— А сам два раза ходил «Веселых ребят» смотреть!
— Ну, это действительно хорошая картина. Но все равно видно, что играют. А я люблю, чтоб было как в жизни.
— А какие песни у них, — перескочила, сама того не замечая, Вера Александровна на другую тему. — Настоящие голоса, настоящие певцы. А у твоих американцев — разве это пение? Один — сипит, другая, словно пьяная девка в кабаке, — гнусавит что-то.
Гога улыбнулся. Мать была из той породы людей, которым трудно отказаться от устоявшихся привычек и неизменных вкусов. Убеждения такие люди меняют редко и лишь после сложной внутренней ломки привычных понятий. Легко меняют свои убеждения люди, у которых их, по существу, нет.
Вера Александровна недаром интересовалась событиями в Европе — положение там складывалось все более и более тревожное. Покончив с Чехословакией, Гитлер тут же предъявил территориальные претензии к Польше. Советское правительство обратилось к Англии и Франции с предложением договориться об организации совместного отпора агрессору, в случае если одна из этих стран подвергнется нападению.

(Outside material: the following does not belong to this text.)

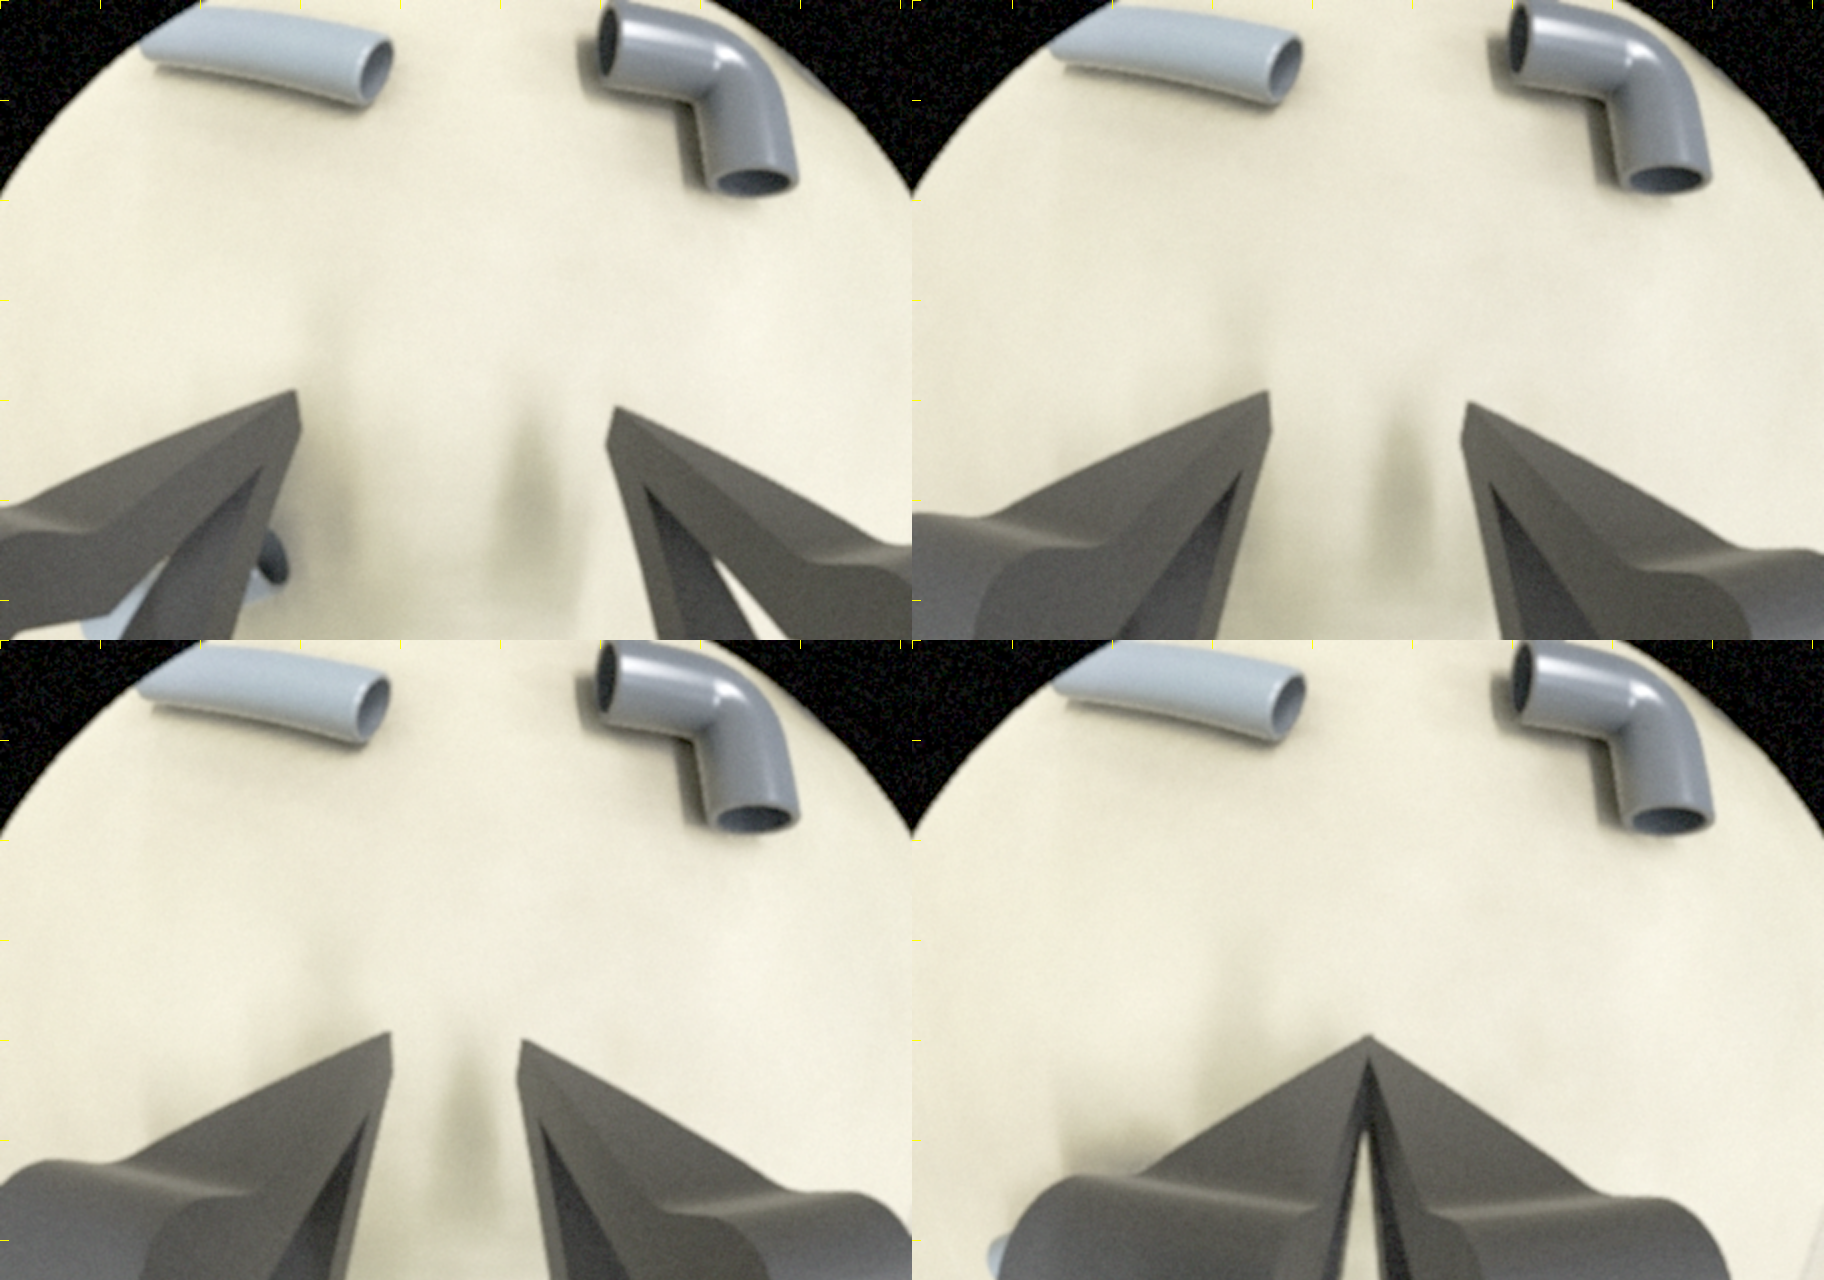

Но давняя и стойкая неприязнь и недоверие к СССР британских консерваторов, и особенно — возглавлявшего кабинет мюнхенца Невиля Чемберлена, оказались непреодолимым препятствием.
Несмотря на то что дело явно шло к войне, удержать от которой жаждавшего реванша и новых территориальных приобретений Гитлера можно было только объединенными усилиями трех держав, англичане тянули и юлили. Гога это видел и понимал.
В Британском комитете по внешней политике поговаривали, что вся Чехословакия не стоит костей хотя бы одного английского гренадера. Не было ни малейшего сомнения в том, что и Польша стоила не многим больше. Но, думал Гога, Англии придется считаться с общественным мнением. Круглый дурак и тот понимает, что бесконечные уступки только разжигают аппетит агрессора.
Поэтому в поисках «того иностранного солдата, который бы пролил свою кровь в войне с Германией», правительство Великобритании, скрепя сердце, вынуждено было начать переговоры с СССР. Франция, полностью утратившая собственную внешнюю политику и уповавшая на линию Мажино, плелась на поводу у англичан и поэтому тоже присоединилась к переговорам. Но даже неискушенному в вопросах международной политики Гоге Горделову было ясно, что ведутся эти переговоры неискренне. В Москву был направлен второстепенный чиновник Министерства иностранных дел Великобритании Стрэнг, не имевший полномочий принимать никаких решений. Французский представитель был примерно того же ранга. Между тем советскую делегацию возглавлял Председатель Совета Народных Комиссаров и по совместительству народный комиссар иностранных дел Молотов — второй человек в государстве.
Это вызывало раздражение даже у людей, отнюдь не относившихся к числу сторонников СССР, таких, например, как Коля Джавахадзе, а о Гоге и говорить нечего. Его бесило высокомерие иностранцев, проявлявшееся даже на таком уровне.
— Ну, хорошо, — говорил он как-то матери за вечерним чаем. — Они пренебрегают нами здесь, в Шанхае, потому что мы бесправны, нам некуда деться и нет выбора. «Или получай меньшее жалованье и довольствуйся низшей должностью, или ступай на все четыре стороны. На твое место всегда найдем другого. У нас здесь — все, у тебя — ничего!» Это понятно. Неблагородно, низко даже, но понятно. Но как они смеют так держать себя по отношению к СССР? Они что, собираются справиться с Германией без советских?
По вопросам политики, а они в эти месяцы не могли не привлекать внимания, между Гогой и Верой Александровной существовало полное единство взглядов, и это их очень сближало. Возрождалось то взаимопонимание, которое когда-то оказывало столь благотворное влияние на духовное развитие Гоги.
Присутствовавшая при разговоре бабушка Тереза, несмотря на свой преклонный возраст сохранявшая ясность мышления и чутко реагировавшая на происходящие в мире события, спросила о том, что ее затрагивало ближе всего:
— Як ты мыслишь, Веруся, цо бендзе доперо? Я бардзо боеше за Жечь Посполиту.
— Я тыж боеше, мама, — отвечала Вера Александровна. — Бардзо велька сила у тэго Гитлера.
— То ниц, то ниц, бабушка, еще Польска нэ сгинела! [93] — Что ты думаешь, Веруся, что теперь будет? Я очень боюсь за Польшу. — Я тоже боюсь, мама. Очень уж большая сила у этого Гитлера. — Ничего, ничего, бабушка, еще не погибла Польша! (польск.)
— бодро успокоил старушку Гога и, так как знаний польского языка ему не хватало, то, перейдя на русский, добавил: — Это им не чехи, которые выстрела не сделали в свою защиту. Поляки будут биться до последней капли крови!